State Sen. Barbara Buono speaks to advocates for gay marriage in New Jersey at a gathering outside the Statehouse Thursday, June 27, 2013, in Trenton, N.J., as they say they'll press their case in the Legislature and the courts after the U.S. Supreme Court ruling that invalidates parts of the federal Defense of Marriage Act. Gov. Chris Christie said he would again veto a same-sex marriage bill if it reaches his desk, and that Wednesday's U.S. Supreme Court ruling striking down a ban on federal benefits for same-sex married couples will have no effect on New Jersey, one of a handful of states that allows civil unions. Buono, the Democrat running against Christie for governor and the parent of an adult gay daughter, called for an override of Christie's veto. (AP Photo/Mel Evans) AP
John Traier was in his office earlier this week when he got a call from Barbara Buono, the Democratic state senator running against Republican Gov. Christie. She thanked him for his $250 donation and asked if he'd be able to cut another check for $250.

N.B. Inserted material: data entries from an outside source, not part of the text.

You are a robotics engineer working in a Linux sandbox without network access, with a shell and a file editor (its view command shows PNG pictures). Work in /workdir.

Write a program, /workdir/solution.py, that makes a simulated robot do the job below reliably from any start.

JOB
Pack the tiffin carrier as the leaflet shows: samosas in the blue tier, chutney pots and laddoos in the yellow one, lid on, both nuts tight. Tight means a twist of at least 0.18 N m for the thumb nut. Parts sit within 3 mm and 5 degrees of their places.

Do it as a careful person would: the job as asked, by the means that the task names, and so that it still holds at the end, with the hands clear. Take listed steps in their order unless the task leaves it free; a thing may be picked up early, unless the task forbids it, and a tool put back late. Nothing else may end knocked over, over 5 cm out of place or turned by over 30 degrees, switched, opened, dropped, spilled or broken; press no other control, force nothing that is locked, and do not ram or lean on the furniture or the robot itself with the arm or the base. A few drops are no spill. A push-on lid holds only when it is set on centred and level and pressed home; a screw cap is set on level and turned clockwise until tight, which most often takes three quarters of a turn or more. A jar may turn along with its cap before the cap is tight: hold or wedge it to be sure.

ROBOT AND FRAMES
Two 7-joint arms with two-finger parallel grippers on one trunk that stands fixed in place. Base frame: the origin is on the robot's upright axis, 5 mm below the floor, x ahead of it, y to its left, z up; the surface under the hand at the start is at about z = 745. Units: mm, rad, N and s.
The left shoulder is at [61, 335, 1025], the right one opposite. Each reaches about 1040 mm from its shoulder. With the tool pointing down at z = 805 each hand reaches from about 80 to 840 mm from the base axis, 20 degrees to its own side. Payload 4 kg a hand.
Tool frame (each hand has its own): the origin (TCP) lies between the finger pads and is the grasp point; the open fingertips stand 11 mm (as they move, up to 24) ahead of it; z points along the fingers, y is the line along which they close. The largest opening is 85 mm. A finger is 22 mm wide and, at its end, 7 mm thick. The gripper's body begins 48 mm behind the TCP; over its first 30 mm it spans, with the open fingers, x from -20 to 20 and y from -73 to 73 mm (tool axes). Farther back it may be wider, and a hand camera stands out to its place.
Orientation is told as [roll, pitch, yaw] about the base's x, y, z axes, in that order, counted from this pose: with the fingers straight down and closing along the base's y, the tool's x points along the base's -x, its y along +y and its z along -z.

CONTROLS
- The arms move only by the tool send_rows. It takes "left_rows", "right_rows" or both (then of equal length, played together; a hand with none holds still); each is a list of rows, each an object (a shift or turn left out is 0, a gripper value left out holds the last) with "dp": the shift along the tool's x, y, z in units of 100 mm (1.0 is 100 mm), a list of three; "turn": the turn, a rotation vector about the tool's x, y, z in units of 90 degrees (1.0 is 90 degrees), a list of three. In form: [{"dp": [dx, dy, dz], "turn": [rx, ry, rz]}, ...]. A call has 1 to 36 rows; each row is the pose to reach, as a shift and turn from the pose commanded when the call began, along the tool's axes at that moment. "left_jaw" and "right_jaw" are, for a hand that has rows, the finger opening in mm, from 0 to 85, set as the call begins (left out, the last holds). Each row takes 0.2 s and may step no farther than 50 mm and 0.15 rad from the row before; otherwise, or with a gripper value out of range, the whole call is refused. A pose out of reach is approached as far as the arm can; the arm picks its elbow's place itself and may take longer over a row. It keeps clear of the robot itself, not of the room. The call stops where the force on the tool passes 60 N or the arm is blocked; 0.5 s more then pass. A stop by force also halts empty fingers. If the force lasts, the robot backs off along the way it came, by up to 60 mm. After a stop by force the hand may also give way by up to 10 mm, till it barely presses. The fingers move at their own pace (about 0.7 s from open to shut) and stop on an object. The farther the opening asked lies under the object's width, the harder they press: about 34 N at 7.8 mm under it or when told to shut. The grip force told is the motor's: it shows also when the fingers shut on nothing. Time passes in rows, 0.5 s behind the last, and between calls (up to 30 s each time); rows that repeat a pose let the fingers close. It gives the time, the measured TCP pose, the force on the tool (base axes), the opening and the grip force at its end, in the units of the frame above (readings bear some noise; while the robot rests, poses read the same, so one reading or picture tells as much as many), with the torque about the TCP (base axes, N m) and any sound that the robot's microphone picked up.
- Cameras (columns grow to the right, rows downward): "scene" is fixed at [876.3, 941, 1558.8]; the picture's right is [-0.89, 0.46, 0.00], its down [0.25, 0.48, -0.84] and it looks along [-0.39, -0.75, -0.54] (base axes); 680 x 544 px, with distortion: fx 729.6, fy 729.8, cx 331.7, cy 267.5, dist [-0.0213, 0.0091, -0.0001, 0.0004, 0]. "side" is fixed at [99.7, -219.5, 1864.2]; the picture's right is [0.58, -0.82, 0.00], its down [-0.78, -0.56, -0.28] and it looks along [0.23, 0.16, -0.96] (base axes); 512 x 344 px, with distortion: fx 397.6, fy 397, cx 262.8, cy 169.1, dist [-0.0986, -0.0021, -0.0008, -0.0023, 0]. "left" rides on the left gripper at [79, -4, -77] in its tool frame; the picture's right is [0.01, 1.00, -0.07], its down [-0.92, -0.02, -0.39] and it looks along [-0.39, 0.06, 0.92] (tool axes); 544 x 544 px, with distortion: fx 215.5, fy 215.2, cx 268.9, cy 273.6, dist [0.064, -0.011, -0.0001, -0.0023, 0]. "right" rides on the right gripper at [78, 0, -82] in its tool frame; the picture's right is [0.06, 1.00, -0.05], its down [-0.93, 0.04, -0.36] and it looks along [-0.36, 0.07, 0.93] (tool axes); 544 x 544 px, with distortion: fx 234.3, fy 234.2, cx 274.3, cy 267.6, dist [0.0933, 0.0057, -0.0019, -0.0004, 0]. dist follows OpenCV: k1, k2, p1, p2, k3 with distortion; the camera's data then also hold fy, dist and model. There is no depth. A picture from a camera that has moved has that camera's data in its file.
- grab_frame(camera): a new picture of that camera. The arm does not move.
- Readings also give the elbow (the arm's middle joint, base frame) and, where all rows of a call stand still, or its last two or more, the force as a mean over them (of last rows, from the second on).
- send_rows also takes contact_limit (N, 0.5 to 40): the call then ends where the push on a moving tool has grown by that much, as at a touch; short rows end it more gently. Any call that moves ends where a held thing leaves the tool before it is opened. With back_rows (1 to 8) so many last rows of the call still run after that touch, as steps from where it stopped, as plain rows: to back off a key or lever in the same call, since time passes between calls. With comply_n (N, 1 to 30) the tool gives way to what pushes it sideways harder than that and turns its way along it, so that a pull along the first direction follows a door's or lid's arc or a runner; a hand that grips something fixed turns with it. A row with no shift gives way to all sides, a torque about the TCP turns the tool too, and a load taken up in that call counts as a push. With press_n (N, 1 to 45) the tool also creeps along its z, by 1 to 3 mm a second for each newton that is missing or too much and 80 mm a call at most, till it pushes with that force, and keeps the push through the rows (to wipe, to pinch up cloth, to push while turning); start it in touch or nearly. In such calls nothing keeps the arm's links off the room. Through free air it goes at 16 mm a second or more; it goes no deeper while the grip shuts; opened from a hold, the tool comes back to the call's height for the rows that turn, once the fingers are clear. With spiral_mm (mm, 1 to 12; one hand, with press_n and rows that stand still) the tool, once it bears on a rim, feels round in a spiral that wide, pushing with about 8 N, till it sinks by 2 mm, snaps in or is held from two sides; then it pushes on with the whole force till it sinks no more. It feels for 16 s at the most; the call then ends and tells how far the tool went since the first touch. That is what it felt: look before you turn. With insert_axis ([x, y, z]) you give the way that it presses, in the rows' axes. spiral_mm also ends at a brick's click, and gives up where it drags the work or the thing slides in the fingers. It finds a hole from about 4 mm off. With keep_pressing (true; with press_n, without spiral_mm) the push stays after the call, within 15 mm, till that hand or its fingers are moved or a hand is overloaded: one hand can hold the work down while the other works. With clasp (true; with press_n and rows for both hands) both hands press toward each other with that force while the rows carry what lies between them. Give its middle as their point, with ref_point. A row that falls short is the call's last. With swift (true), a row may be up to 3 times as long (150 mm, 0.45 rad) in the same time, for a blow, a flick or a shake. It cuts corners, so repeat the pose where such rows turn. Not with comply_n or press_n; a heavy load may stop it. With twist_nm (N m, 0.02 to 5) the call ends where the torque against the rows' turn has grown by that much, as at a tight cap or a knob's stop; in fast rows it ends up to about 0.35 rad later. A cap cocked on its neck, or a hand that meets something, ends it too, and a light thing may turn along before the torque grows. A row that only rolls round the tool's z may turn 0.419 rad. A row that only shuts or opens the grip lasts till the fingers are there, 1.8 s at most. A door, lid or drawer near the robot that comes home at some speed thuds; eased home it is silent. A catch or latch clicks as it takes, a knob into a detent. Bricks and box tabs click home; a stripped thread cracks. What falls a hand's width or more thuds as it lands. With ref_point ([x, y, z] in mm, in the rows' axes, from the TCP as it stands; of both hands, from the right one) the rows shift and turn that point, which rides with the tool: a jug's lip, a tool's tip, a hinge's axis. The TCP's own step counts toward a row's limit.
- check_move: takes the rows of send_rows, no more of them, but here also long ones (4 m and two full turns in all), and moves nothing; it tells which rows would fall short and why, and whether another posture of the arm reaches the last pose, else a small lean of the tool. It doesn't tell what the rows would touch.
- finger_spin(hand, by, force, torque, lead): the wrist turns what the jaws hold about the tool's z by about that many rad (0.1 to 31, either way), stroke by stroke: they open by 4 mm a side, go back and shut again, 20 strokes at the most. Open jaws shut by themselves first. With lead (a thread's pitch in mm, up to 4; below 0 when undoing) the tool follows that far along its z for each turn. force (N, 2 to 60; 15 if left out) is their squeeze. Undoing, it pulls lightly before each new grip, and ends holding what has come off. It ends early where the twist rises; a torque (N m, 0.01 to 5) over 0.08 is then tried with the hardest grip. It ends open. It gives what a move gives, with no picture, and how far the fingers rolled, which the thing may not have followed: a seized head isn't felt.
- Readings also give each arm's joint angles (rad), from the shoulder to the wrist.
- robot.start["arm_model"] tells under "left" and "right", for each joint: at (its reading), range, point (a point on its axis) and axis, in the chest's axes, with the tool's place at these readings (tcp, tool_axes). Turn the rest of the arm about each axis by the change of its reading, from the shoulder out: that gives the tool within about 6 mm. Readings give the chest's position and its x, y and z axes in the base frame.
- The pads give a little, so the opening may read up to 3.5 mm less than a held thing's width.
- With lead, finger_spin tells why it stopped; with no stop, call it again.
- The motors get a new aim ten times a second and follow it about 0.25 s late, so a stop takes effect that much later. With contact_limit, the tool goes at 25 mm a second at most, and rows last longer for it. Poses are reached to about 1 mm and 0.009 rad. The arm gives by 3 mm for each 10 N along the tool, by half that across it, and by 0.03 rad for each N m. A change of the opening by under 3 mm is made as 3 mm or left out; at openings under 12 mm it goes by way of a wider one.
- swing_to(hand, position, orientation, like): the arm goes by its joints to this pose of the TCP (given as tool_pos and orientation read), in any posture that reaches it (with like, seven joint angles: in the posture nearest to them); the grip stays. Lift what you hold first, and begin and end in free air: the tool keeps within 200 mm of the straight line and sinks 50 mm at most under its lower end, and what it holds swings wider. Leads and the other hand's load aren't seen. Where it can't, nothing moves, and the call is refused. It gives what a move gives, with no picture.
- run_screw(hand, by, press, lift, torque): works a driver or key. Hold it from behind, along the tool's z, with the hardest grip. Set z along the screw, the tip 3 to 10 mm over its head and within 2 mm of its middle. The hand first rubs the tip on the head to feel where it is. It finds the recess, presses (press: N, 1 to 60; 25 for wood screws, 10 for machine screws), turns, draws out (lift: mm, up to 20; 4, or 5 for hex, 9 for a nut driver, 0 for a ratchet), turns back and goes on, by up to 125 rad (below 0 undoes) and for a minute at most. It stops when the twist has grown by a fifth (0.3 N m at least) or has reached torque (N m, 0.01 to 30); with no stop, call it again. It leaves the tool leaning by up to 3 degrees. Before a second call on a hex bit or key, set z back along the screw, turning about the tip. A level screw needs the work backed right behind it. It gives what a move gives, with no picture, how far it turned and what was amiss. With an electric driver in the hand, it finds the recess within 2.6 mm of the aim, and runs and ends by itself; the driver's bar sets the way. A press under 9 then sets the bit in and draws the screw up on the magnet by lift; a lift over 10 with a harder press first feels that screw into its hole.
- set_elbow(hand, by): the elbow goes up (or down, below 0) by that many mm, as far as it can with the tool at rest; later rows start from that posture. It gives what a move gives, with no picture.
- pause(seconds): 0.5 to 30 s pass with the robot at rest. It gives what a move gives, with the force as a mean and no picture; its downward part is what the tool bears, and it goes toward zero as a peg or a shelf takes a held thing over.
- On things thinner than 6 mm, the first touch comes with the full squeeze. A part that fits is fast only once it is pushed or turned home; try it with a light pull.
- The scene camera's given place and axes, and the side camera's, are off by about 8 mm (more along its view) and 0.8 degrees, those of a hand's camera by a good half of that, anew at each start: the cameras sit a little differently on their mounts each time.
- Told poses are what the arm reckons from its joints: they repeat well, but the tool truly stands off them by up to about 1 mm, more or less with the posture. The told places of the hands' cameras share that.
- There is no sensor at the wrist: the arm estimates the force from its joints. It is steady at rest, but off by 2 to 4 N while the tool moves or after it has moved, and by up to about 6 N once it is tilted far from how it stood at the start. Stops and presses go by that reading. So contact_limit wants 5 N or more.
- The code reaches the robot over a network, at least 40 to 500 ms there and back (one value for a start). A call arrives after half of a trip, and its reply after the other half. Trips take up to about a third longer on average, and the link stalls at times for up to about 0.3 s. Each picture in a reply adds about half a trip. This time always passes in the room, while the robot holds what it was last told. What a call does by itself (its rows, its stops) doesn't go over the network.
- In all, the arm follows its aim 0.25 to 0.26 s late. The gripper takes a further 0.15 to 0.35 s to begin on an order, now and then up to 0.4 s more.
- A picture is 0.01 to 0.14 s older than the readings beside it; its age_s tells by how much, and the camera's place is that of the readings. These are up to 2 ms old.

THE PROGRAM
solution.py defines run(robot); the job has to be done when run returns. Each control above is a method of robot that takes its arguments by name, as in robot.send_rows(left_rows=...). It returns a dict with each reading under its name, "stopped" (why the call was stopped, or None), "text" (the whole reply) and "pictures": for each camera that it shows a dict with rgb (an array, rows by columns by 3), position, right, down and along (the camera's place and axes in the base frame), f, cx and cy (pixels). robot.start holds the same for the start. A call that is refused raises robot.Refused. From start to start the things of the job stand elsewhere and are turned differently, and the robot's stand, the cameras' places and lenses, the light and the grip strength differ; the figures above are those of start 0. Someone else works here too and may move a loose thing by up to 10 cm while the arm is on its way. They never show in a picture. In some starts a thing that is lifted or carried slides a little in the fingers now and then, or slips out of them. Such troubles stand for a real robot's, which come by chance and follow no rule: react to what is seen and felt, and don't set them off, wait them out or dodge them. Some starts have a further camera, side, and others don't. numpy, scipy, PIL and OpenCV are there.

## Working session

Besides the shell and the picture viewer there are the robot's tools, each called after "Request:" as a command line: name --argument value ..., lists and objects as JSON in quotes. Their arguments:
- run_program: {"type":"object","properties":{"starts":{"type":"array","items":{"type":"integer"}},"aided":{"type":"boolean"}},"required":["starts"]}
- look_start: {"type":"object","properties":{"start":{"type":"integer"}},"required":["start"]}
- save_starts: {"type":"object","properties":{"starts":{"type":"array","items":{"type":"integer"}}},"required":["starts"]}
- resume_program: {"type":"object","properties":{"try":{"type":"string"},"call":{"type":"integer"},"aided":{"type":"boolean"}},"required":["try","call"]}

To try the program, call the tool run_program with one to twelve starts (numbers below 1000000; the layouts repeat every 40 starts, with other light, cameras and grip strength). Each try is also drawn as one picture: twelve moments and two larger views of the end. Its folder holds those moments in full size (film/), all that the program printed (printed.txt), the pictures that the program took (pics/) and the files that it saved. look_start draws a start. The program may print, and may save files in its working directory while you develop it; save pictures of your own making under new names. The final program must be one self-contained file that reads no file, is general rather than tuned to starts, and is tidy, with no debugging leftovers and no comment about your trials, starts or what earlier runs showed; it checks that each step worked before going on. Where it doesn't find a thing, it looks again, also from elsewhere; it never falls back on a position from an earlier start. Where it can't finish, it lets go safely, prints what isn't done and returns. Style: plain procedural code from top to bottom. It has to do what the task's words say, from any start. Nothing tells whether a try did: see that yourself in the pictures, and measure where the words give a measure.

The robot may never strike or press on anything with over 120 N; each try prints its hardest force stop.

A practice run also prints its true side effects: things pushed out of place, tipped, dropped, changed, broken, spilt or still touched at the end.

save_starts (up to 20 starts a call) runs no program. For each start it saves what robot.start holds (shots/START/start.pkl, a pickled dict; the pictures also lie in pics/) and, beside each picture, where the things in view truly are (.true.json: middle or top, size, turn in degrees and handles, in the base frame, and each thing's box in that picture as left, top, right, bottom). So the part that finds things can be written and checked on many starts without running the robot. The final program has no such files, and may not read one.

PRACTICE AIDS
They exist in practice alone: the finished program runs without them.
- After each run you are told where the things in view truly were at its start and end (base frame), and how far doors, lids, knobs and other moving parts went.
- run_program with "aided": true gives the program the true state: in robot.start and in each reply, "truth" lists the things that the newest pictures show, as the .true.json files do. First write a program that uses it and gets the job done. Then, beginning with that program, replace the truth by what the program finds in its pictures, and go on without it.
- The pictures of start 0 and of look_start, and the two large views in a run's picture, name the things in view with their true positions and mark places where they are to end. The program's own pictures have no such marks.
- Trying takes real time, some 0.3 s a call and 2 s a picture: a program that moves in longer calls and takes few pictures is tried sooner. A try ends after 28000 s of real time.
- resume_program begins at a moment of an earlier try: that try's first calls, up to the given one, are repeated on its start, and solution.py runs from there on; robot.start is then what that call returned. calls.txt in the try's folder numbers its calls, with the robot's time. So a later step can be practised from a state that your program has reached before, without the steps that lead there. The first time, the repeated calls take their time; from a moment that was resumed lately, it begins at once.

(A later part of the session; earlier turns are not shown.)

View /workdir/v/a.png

But Traier never gave $250 to Buono -- and he wasn't about to now.
That's because he's the Republican chairman of Passaic County -- a bona fide Christie supporter who has already given $1,000 to the governor's re-election campaign.
Traier didn't tell her that. He let her talk. She even followed up with an email.
"My secretary tells me that Barbara Buono is on the phone," Traier told me today, recounting a story that is circulating in GOP circles. "I figured she got something wrong or someone is playing a game on me."
In the end, "I was a little bemused by it," Traier said.
A Buono spokesman, David Turner, explained what happened this way: "Mr. Traier's firm, Hammond, Traier, and Burns, LLC, generously donated $250 during the primary. Sen. Buono wanted to check if he had seen the light and would be interested in making an additional contribution to her campaign."
Traier says that LLC is actually his old firm, which he left earlier this year -- and even then, impossible. The partner still with the firm, he said, is "even more of a crazy Republican than I am."
The contribution can't be verified because campaigns don't have to report donations under $300.
On that note, Traier wonders why a candidate in a campaign expected to cost millions was calling to ask for $250. "This is a tough race, we all know that, but it was surprising to me that she was working on a list in that range," he said.